I Might Think That
When I noted, over the weekend, that the American public likely wasn't ready to sacrifice its interests and needs in the name of political accountability, it was mainly intuition speaking. It just seemed like a fairly safe observation to make, as someone who pays moderate attention to politics.
So I was somewhat surprised to learn that Yale University had done a study on the topic, back in 2020. They describe their findings as: "Americans prize party loyalty over democratic principles," and the key finding that it seemed captured people's imaginations at the time is as follows:
When the researchers focused on choices respondents were more likely to encounter in the real world because the candidates adopted conventional positions for their respective parties, they found that just 3.5% of respondents would vote against their partisan interests to protect democratic principles. This reflects the consequences of political polarization, said the researchers: When party and policy are closely aligned, opposing candidates become increasingly ideologically distinct from each other, raising the price that voters must pay to punish their preferred candidate for undemocratic behavior by voting for the other candidate.

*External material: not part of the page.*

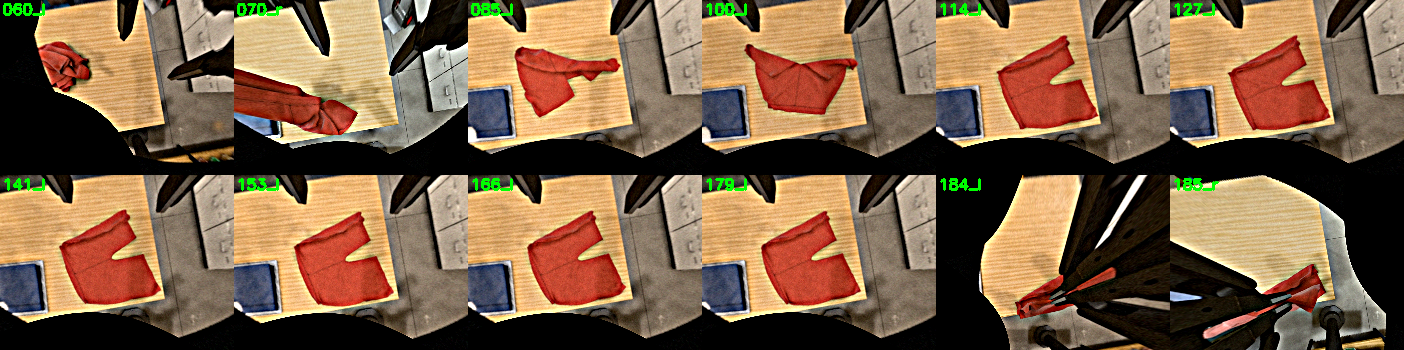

While I'm inclined to agree with the sentiment that saying, on this basis, that only 3.5% of Americans care about democracy wildly overstates things, I can understand the impulse on the part of democracy boosters to see the apparent privileging of outcomes over process to worry about the state of the nation. But I don't know that I sympathize with them.
Consider this snippet of a quote from The Rest Is Politics' Rory Stewart that I shared back in August:
And this is one of the problems, that the link between being a liberal democracy and delivering growth, which, it was this sort of story for 200 years, has been broken. And increasingly from China to Thailand, people are looking at these more authoritarian models and saying, "Well, we don't really mind as long as we're getting wealthier."
Lo and behold, it turns out that only about one in twenty-eight people in the United States mind enough to change their vote over it. And why should that number be any higher? The job of a government, at least in the minds of many people today, is to look out for the interests of its citizens, not to adopt the most virtuous form available to it.
The "anti-Trump wing" of the Republican Party never caught on because Donald Trump was able to maintain the image of the one person who was actually prepared to do the work to look out for the interests of Republican voters, who increasingly felt not only economically left behind, but socially disrespected and dispossessed of the wealth and control that were rightfully theirs.
And, as I've noted previously, I don't think that Democratic voters are really any better; they just lack a charismatic figurehead to place their faith in.
Republicans in Congress are going to wind up squandering the chance to set themselves up for an extended run in power, because President Trump seems unconcerned with actually bringing the material benefits that people wanted from him, and voters are already starting to grumble about the unwillingness of their Congressional delegations to stand up to him. They seem to forget that loosely-attached and low-propensity voters also go to the polls. Or not, as the case may be.
The American political system is breaking down, and rather rapidly, by some measures, because people are fairly fed up with it not living up to their expectations. And it's apparent inability to learn that it needs to.